As part of Artius’s initial public offering, 24,149,960 Public Warrants were sold. The Public Warrants entitle the holder thereof to purchase one share of Common Stock at a price of $11.50 per share, subject to adjustments. The Public Warrants may be exercised only for a whole number of shares of Common Stock. No fractional shares will be issued upon exercise of the warrants. The Public Warrants will expire on June 25, 2026 at 5:00p.m., New York City time, or earlier upon redemption or liquidation. The Public Warrants are listed on the Nasdaq under the symbol “ORGNW.”
The Company may redeem the Public Warrants when exercisable, in whole and not in part, at a price of $0.01 per warrant, so long as the Company provides not less than 30 days’ prior written notice of redemption to each warrant holder, and if, and only if, the reported last sale price of the Common Stock equals or exceeds $18.00 per share for any 20 trading days within a 30-trading day period ending on the third trading day prior to the date the Company sends the notice of redemption to the warrant holders.
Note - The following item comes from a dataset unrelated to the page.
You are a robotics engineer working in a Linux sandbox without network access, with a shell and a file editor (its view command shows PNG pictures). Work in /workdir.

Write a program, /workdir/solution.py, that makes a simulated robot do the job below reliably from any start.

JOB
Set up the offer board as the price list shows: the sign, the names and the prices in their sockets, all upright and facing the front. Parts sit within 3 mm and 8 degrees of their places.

Simultaneously with Artius’s initial public offering, Artius consummated a private placement of 11,326,667 Private Placement Warrants with the Sponsor. The Private Placement Warrant is exercisable for one share of Class A Common Stock at a price of $11.50 per share, subject to adjustment. The Private Placement Warrants are identical to the Public Warrants, except that: (1) the Private Placement Warrants and the shares of Class A Common Stock issuable upon exercise of the Private Placement Warrants are not transferable, assignable or salable until the earliest to occur of: (i) 365 days after the date of the Closing; (ii) the first day after the date on which the closing price of the Public Shares (or any successor securities thereto) equals or exceeds $12.00 per share (as adjusted for stock splits, stock dividends, reorganizations, recapitalizations and the like) for any 20 trading days within any 30-trading day period commencing at least 150 days after the date of the Closing; or (iii) the date on which Artius completes a liquidation, merger, capital stock exchange, reorganization or other similar transaction that results in all of Artius’s Public Shareholders having the right to exchange their Public Shares (or any successor securities thereto) for cash, securities or other property, subject to certain limited exceptions, (2) the Private Placement Warrants will be exercisable on a cashless basis and be non-redeemable, except if the reference value equals or exceeds $10.00 and is less than $18.00 (as described above), so long as they are held by the initial purchasers or their permitted transferees, and (3) the Private Placement Warrants and the Class A ordinary shares issuable upon exercise of the Private Placement Warrants will be entitled to registration rights. If the Private Placement Warrants are held by someone other than the initial purchasers or their permitted transferees, the Private Placement Warrants will be redeemable under all redemption scenarios by the Company and exercisable by such holders on the same basis as the Public Warrants.
The Company concluded the Public Warrants and Private Placement Warrants, or Assumed Common Stock Warrants, meet the definition of a derivative under ASC 815 and are recorded as liabilities. Upon consummation of the Business Combination, the fair value of the Assumed Common Stock Warrants was recorded on the Condensed Consolidated Balance Sheets. The fair value of the Assumed Common Stock Warrants was remeasured on the March 31, 2023 and December 31, 2022 Condensed Consolidated Balance Sheets at $24.1 million and $30.9 million, respectively. For the three months ended March 31, 2023 and 2022, a gain of $6.8 million and loss of $1.8 million, respectively, was recorded on the unaudited Condensed Consolidated Statement of Operations and Comprehensive Income.